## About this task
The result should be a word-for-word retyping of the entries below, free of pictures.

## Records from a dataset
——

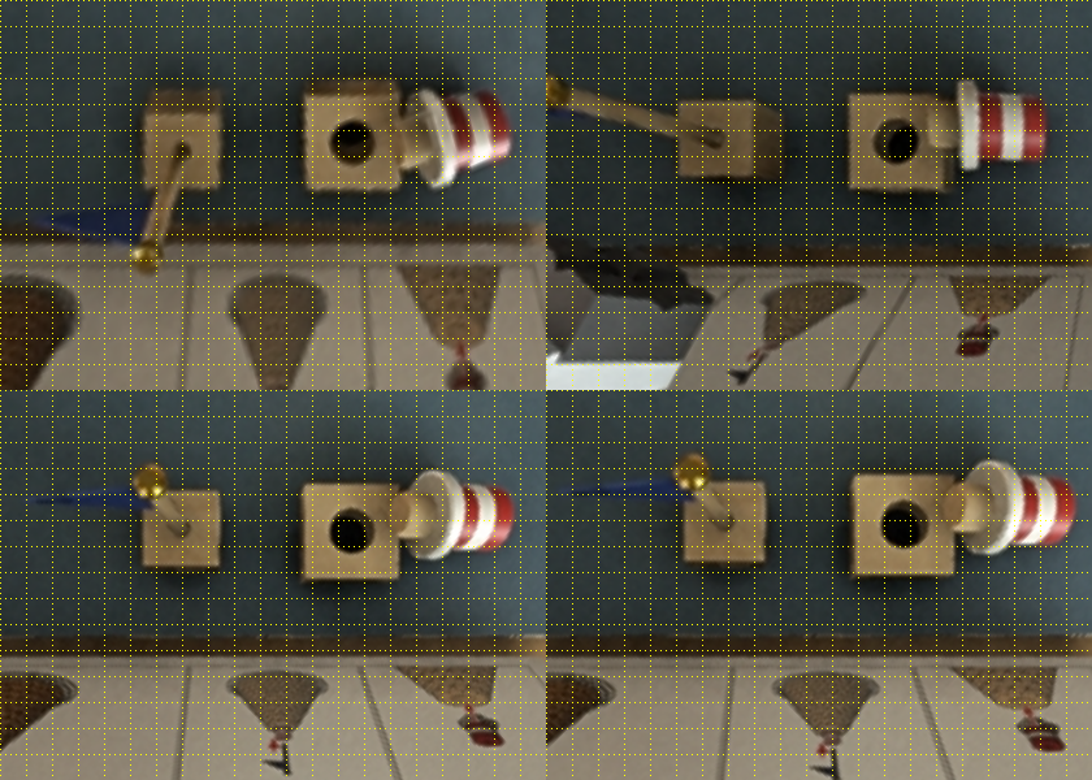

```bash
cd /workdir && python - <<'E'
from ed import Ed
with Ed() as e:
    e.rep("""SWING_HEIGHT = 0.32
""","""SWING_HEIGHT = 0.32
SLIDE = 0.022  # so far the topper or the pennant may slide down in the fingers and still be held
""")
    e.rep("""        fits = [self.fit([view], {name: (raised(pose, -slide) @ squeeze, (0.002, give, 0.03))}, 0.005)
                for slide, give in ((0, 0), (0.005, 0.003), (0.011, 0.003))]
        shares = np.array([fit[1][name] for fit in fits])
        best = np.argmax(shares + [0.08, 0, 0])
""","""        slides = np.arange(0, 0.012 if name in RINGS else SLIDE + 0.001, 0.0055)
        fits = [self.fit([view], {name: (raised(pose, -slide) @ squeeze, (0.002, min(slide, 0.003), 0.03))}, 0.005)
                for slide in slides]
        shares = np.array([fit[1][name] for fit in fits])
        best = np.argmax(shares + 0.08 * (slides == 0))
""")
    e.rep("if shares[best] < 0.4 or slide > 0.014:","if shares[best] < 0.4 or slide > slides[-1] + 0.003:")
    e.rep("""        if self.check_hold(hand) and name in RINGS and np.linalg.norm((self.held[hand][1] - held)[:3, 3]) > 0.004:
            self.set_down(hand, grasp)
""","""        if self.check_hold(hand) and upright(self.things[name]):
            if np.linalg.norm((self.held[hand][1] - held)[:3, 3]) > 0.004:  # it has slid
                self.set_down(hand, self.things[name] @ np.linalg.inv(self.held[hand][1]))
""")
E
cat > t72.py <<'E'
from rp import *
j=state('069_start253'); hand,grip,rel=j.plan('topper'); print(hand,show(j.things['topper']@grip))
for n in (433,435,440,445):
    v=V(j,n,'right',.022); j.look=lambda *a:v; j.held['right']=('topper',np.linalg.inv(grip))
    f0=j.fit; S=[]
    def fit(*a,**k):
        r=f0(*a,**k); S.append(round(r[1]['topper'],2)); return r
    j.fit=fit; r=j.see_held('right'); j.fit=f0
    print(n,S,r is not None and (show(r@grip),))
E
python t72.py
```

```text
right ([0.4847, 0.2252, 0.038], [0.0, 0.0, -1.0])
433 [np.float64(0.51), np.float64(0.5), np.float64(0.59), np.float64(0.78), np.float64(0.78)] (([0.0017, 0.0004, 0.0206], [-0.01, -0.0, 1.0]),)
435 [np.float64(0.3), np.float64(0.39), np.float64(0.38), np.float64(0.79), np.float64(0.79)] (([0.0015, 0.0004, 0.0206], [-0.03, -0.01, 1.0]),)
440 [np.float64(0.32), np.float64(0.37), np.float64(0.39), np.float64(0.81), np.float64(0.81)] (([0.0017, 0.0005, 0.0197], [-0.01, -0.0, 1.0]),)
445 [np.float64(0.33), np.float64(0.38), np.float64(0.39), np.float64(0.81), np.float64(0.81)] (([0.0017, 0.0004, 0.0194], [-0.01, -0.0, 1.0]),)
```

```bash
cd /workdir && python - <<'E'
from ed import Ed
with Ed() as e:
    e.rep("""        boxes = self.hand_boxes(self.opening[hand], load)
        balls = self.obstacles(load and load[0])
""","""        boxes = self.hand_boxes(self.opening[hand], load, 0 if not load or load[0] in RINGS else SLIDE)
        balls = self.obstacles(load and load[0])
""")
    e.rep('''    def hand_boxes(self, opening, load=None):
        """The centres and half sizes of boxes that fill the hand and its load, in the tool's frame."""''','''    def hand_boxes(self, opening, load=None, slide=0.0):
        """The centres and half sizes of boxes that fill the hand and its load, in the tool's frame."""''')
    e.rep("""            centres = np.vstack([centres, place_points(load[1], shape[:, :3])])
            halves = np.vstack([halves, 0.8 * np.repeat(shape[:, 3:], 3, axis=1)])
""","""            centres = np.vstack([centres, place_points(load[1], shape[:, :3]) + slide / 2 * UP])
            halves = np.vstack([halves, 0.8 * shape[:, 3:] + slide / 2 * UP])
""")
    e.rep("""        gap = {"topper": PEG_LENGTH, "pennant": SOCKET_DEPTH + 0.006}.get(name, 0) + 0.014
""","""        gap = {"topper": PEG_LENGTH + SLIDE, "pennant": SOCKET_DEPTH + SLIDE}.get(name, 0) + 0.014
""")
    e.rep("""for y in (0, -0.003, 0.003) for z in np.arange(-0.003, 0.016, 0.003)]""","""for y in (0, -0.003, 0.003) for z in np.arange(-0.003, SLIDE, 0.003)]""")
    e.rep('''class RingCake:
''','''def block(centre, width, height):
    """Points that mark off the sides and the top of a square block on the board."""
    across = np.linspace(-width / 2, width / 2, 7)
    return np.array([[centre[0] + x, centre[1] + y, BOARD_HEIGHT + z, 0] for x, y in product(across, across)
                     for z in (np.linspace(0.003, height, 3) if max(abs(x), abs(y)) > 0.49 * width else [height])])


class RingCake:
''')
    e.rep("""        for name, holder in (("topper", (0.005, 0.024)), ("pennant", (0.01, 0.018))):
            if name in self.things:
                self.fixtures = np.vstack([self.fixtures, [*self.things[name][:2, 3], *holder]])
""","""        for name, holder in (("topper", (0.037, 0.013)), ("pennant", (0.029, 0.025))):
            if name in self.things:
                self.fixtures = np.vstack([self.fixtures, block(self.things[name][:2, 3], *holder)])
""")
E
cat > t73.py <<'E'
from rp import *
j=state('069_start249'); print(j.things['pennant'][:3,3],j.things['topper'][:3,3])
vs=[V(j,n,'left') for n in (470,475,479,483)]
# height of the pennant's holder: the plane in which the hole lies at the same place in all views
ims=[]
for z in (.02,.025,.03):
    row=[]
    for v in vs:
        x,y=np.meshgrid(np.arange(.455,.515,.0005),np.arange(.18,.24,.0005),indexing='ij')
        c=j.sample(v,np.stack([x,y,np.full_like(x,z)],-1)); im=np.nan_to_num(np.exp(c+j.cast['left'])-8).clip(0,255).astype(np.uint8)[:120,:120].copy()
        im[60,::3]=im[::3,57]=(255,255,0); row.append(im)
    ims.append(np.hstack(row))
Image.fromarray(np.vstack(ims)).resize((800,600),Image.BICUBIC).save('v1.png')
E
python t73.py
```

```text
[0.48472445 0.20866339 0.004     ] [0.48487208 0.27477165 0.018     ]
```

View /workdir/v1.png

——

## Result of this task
```bash
cd /workdir && python - <<'E'
from ed import Ed
with Ed() as e:
    e.rep("""SWING_HEIGHT = 0.32
""","""SWING_HEIGHT = 0.32
SLIDE = 0.022  # so far the topper or the pennant may slide down in the fingers and still be held
""")
    e.rep("""        fits = [self.fit([view], {name: (raised(pose, -slide) @ squeeze, (0.002, give, 0.03))}, 0.005)
                for slide, give in ((0, 0), (0.005, 0.003), (0.011, 0.003))]
        shares = np.array([fit[1][name] for fit in fits])
        best = np.argmax(shares + [0.08, 0, 0])
""","""        slides = np.arange(0, 0.012 if name in RINGS else SLIDE + 0.001, 0.0055)
        fits = [self.fit([view], {name: (raised(pose, -slide) @ squeeze, (0.002, min(slide, 0.003), 0.03))}, 0.005)
                for slide in slides]
        shares = np.array([fit[1][name] for fit in fits])
        best = np.argmax(shares + 0.08 * (slides == 0))
""")
    e.rep("if shares[best] < 0.4 or slide > 0.014:","if shares[best] < 0.4 or slide > slides[-1] + 0.003:")
    e.rep("""        if self.check_hold(hand) and name in RINGS and np.linalg.norm((self.held[hand][1] - held)[:3, 3]) > 0.004:
            self.set_down(hand, grasp)
""","""        if self.check_hold(hand) and upright(self.things[name]):
            if np.linalg.norm((self.held[hand][1] - held)[:3, 3]) > 0.004:  # it has slid
                self.set_down(hand, self.things[name] @ np.linalg.inv(self.held[hand][1]))
""")
E
cat > t72.py <<'E'
from rp import *
j=state('069_start253'); hand,grip,rel=j.plan('topper'); print(hand,show(j.things['topper']@grip))
for n in (433,435,440,445):
    v=V(j,n,'right',.022); j.look=lambda *a:v; j.held['right']=('topper',np.linalg.inv(grip))
    f0=j.fit; S=[]
    def fit(*a,**k):
        r=f0(*a,**k); S.append(round(r[1]['topper'],2)); return r
    j.fit=fit; r=j.see_held('right'); j.fit=f0
    print(n,S,r is not None and (show(r@grip),))
E
python t72.py
```

```text
right ([0.4847, 0.2252, 0.038], [0.0, 0.0, -1.0])
433 [np.float64(0.51), np.float64(0.5), np.float64(0.59), np.float64(0.78), np.float64(0.78)] (([0.0017, 0.0004, 0.0206], [-0.01, -0.0, 1.0]),)
435 [np.float64(0.3), np.float64(0.39), np.float64(0.38), np.float64(0.79), np.float64(0.79)] (([0.0015, 0.0004, 0.0206], [-0.03, -0.01, 1.0]),)
440 [np.float64(0.32), np.float64(0.37), np.float64(0.39), np.float64(0.81), np.float64(0.81)] (([0.0017, 0.0005, 0.0197], [-0.01, -0.0, 1.0]),)
445 [np.float64(0.33), np.float64(0.38), np.float64(0.39), np.float64(0.81), np.float64(0.81)] (([0.0017, 0.0004, 0.0194], [-0.01, -0.0, 1.0]),)
```

```bash
cd /workdir && python - <<'E'
from ed import Ed
with Ed() as e:
    e.rep("""        boxes = self.hand_boxes(self.opening[hand], load)
        balls = self.obstacles(load and load[0])
""","""        boxes = self.hand_boxes(self.opening[hand], load, 0 if not load or load[0] in RINGS else SLIDE)
        balls = self.obstacles(load and load[0])
""")
    e.rep('''    def hand_boxes(self, opening, load=None):
        """The centres and half sizes of boxes that fill the hand and its load, in the tool's frame."""''','''    def hand_boxes(self, opening, load=None, slide=0.0):
        """The centres and half sizes of boxes that fill the hand and its load, in the tool's frame."""''')
    e.rep("""            centres = np.vstack([centres, place_points(load[1], shape[:, :3])])
            halves = np.vstack([halves, 0.8 * np.repeat(shape[:, 3:], 3, axis=1)])
""","""            centres = np.vstack([centres, place_points(load[1], shape[:, :3]) + slide / 2 * UP])
            halves = np.vstack([halves, 0.8 * shape[:, 3:] + slide / 2 * UP])
""")
    e.rep("""        gap = {"topper": PEG_LENGTH, "pennant": SOCKET_DEPTH + 0.006}.get(name, 0) + 0.014
""","""        gap = {"topper": PEG_LENGTH + SLIDE, "pennant": SOCKET_DEPTH + SLIDE}.get(name, 0) + 0.014
""")
    e.rep("""for y in (0, -0.003, 0.003) for z in np.arange(-0.003, 0.016, 0.003)]""","""for y in (0, -0.003, 0.003) for z in np.arange(-0.003, SLIDE, 0.003)]""")
    e.rep('''class RingCake:
''','''def block(centre, width, height):
    """Points that mark off the sides and the top of a square block on the board."""
    across = np.linspace(-width / 2, width / 2, 7)
    return np.array([[centre[0] + x, centre[1] + y, BOARD_HEIGHT + z, 0] for x, y in product(across, across)
                     for z in (np.linspace(0.003, height, 3) if max(abs(x), abs(y)) > 0.49 * width else [height])])


class RingCake:
''')
    e.rep("""        for name, holder in (("topper", (0.005, 0.024)), ("pennant", (0.01, 0.018))):
            if name in self.things:
                self.fixtures = np.vstack([self.fixtures, [*self.things[name][:2, 3], *holder]])
""","""        for name, holder in (("topper", (0.037, 0.013)), ("pennant", (0.029, 0.025))):
            if name in self.things:
                self.fixtures = np.vstack([self.fixtures, block(self.things[name][:2, 3], *holder)])
""")
E
cat > t73.py <<'E'
from rp import *
j=state('069_start249'); print(j.things['pennant'][:3,3],j.things['topper'][:3,3])
vs=[V(j,n,'left') for n in (470,475,479,483)]
# height of the pennant's holder: the plane in which the hole lies at the same place in all views
ims=[]
for z in (.02,.025,.03):
    row=[]
    for v in vs:
        x,y=np.meshgrid(np.arange(.455,.515,.0005),np.arange(.18,.24,.0005),indexing='ij')
        c=j.sample(v,np.stack([x,y,np.full_like(x,z)],-1)); im=np.nan_to_num(np.exp(c+j.cast['left'])-8).clip(0,255).astype(np.uint8)[:120,:120].copy()
        im[60,::3]=im[::3,57]=(255,255,0); row.append(im)
    ims.append(np.hstack(row))
Image.fromarray(np.vstack(ims)).resize((800,600),Image.BICUBIC).save('v1.png')
E
python t73.py
```

```text
[0.48472445 0.20866339 0.004     ] [0.48487208 0.27477165 0.018     ]
```

View /workdir/v1.png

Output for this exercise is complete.